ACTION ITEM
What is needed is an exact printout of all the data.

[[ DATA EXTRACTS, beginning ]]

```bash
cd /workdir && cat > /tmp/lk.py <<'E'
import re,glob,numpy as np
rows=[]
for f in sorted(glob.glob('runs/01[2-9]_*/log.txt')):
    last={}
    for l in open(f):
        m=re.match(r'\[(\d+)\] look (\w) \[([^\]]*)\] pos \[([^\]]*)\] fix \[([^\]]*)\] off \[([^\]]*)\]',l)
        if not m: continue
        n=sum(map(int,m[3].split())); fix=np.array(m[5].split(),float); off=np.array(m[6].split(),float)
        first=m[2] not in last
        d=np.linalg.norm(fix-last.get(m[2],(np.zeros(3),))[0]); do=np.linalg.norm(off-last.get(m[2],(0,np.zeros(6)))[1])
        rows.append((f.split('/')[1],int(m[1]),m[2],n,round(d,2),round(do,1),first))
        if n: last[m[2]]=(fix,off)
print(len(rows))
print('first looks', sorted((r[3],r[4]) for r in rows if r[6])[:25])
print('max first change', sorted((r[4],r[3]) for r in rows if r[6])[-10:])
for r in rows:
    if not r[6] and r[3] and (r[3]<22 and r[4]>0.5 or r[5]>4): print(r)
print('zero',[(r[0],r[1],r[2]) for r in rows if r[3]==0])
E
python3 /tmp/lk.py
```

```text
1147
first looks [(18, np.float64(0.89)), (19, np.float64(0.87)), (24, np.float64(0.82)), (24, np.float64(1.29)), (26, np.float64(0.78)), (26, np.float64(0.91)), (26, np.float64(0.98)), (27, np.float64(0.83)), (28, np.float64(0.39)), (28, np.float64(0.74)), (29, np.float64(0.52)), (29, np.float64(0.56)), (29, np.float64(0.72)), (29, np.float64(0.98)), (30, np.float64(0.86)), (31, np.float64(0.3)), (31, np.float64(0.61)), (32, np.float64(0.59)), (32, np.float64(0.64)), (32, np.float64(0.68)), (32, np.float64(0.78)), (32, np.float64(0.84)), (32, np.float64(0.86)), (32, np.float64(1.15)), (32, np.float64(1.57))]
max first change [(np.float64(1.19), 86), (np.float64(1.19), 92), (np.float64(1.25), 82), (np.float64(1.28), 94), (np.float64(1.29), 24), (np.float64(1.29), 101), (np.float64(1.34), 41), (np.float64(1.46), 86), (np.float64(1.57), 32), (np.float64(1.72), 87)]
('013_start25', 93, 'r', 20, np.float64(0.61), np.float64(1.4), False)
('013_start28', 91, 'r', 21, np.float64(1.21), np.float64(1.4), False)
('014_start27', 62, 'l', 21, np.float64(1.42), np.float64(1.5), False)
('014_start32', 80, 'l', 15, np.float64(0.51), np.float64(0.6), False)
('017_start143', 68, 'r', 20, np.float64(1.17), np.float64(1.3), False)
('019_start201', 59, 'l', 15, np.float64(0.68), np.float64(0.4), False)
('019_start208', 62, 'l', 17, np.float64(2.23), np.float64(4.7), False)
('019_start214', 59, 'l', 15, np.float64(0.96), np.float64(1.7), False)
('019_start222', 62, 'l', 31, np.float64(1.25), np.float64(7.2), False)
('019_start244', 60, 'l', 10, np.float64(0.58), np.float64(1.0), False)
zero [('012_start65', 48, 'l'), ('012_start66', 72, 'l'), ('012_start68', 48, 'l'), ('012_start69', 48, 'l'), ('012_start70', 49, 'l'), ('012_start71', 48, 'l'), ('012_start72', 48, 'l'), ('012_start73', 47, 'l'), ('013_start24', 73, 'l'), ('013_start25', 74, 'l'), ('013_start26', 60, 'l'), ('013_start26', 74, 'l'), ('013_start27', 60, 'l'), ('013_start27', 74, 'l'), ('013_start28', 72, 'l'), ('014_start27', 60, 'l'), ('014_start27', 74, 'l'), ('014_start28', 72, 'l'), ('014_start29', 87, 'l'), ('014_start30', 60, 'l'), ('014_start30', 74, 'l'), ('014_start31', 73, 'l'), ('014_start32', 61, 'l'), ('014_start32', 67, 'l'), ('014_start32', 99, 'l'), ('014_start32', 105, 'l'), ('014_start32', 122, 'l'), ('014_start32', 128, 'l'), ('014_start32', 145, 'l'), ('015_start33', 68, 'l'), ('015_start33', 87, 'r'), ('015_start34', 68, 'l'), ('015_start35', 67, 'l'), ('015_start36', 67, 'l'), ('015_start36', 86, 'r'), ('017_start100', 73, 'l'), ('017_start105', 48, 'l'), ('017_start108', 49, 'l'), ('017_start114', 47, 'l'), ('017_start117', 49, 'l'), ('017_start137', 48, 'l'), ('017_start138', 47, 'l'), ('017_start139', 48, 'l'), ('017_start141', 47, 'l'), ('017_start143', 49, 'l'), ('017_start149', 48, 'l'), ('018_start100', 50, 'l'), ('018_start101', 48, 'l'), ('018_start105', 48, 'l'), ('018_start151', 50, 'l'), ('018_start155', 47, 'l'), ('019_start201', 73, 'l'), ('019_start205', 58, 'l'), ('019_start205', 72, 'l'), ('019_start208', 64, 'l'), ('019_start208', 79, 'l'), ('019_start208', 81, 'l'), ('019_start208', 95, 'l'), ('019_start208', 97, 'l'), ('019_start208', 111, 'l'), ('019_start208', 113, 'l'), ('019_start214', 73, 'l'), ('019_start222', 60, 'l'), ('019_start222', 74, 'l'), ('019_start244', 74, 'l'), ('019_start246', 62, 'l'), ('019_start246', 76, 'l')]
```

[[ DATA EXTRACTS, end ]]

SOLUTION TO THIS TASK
```bash
cd /workdir && cat > /tmp/lk.py <<'E'
import re,glob,numpy as np
rows=[]
for f in sorted(glob.glob('runs/01[2-9]_*/log.txt')):
    last={}
    for l in open(f):
        m=re.match(r'\[(\d+)\] look (\w) \[([^\]]*)\] pos \[([^\]]*)\] fix \[([^\]]*)\] off \[([^\]]*)\]',l)
        if not m: continue
        n=sum(map(int,m[3].split())); fix=np.array(m[5].split(),float); off=np.array(m[6].split(),float)
        first=m[2] not in last
        d=np.linalg.norm(fix-last.get(m[2],(np.zeros(3),))[0]); do=np.linalg.norm(off-last.get(m[2],(0,np.zeros(6)))[1])
        rows.append((f.split('/')[1],int(m[1]),m[2],n,round(d,2),round(do,1),first))
        if n: last[m[2]]=(fix,off)
print(len(rows))
print('first looks', sorted((r[3],r[4]) for r in rows if r[6])[:25])
print('max first change', sorted((r[4],r[3]) for r in rows if r[6])[-10:])
for r in rows:
    if not r[6] and r[3] and (r[3]<22 and r[4]>0.5 or r[5]>4): print(r)
print('zero',[(r[0],r[1],r[2]) for r in rows if r[3]==0])
E
python3 /tmp/lk.py
```

```text
1147
first looks [(18, np.float64(0.89)), (19, np.float64(0.87)), (24, np.float64(0.82)), (24, np.float64(1.29)), (26, np.float64(0.78)), (26, np.float64(0.91)), (26, np.float64(0.98)), (27, np.float64(0.83)), (28, np.float64(0.39)), (28, np.float64(0.74)), (29, np.float64(0.52)), (29, np.float64(0.56)), (29, np.float64(0.72)), (29, np.float64(0.98)), (30, np.float64(0.86)), (31, np.float64(0.3)), (31, np.float64(0.61)), (32, np.float64(0.59)), (32, np.float64(0.64)), (32, np.float64(0.68)), (32, np.float64(0.78)), (32, np.float64(0.84)), (32, np.float64(0.86)), (32, np.float64(1.15)), (32, np.float64(1.57))]
max first change [(np.float64(1.19), 86), (np.float64(1.19), 92), (np.float64(1.25), 82), (np.float64(1.28), 94), (np.float64(1.29), 24), (np.float64(1.29), 101), (np.float64(1.34), 41), (np.float64(1.46), 86), (np.float64(1.57), 32), (np.float64(1.72), 87)]
('013_start25', 93, 'r', 20, np.float64(0.61), np.float64(1.4), False)
('013_start28', 91, 'r', 21, np.float64(1.21), np.float64(1.4), False)
('014_start27', 62, 'l', 21, np.float64(1.42), np.float64(1.5), False)
('014_start32', 80, 'l', 15, np.float64(0.51), np.float64(0.6), False)
('017_start143', 68, 'r', 20, np.float64(1.17), np.float64(1.3), False)
('019_start201', 59, 'l', 15, np.float64(0.68), np.float64(0.4), False)
('019_start208', 62, 'l', 17, np.float64(2.23), np.float64(4.7), False)
('019_start214', 59, 'l', 15, np.float64(0.96), np.float64(1.7), False)
('019_start222', 62, 'l', 31, np.float64(1.25), np.float64(7.2), False)
('019_start244', 60, 'l', 10, np.float64(0.58), np.float64(1.0), False)
zero [('012_start65', 48, 'l'), ('012_start66', 72, 'l'), ('012_start68', 48, 'l'), ('012_start69', 48, 'l'), ('012_start70', 49, 'l'), ('012_start71', 48, 'l'), ('012_start72', 48, 'l'), ('012_start73', 47, 'l'), ('013_start24', 73, 'l'), ('013_start25', 74, 'l'), ('013_start26', 60, 'l'), ('013_start26', 74, 'l'), ('013_start27', 60, 'l'), ('013_start27', 74, 'l'), ('013_start28', 72, 'l'), ('014_start27', 60, 'l'), ('014_start27', 74, 'l'), ('014_start28', 72, 'l'), ('014_start29', 87, 'l'), ('014_start30', 60, 'l'), ('014_start30', 74, 'l'), ('014_start31', 73, 'l'), ('014_start32', 61, 'l'), ('014_start32', 67, 'l'), ('014_start32', 99, 'l'), ('014_start32', 105, 'l'), ('014_start32', 122, 'l'), ('014_start32', 128, 'l'), ('014_start32', 145, 'l'), ('015_start33', 68, 'l'), ('015_start33', 87, 'r'), ('015_start34', 68, 'l'), ('015_start35', 67, 'l'), ('015_start36', 67, 'l'), ('015_start36', 86, 'r'), ('017_start100', 73, 'l'), ('017_start105', 48, 'l'), ('017_start108', 49, 'l'), ('017_start114', 47, 'l'), ('017_start117', 49, 'l'), ('017_start137', 48, 'l'), ('017_start138', 47, 'l'), ('017_start139', 48, 'l'), ('017_start141', 47, 'l'), ('017_start143', 49, 'l'), ('017_start149', 48, 'l'), ('018_start100', 50, 'l'), ('018_start101', 48, 'l'), ('018_start105', 48, 'l'), ('018_start151', 50, 'l'), ('018_start155', 47, 'l'), ('019_start201', 73, 'l'), ('019_start205', 58, 'l'), ('019_start205', 72, 'l'), ('019_start208', 64, 'l'), ('019_start208', 79, 'l'), ('019_start208', 81, 'l'), ('019_start208', 95, 'l'), ('019_start208', 97, 'l'), ('019_start208', 111, 'l'), ('019_start208', 113, 'l'), ('019_start214', 73, 'l'), ('019_start222', 60, 'l'), ('019_start222', 74, 'l'), ('019_start244', 74, 'l'), ('019_start246', 62, 'l'), ('019_start246', 76, 'l')]
```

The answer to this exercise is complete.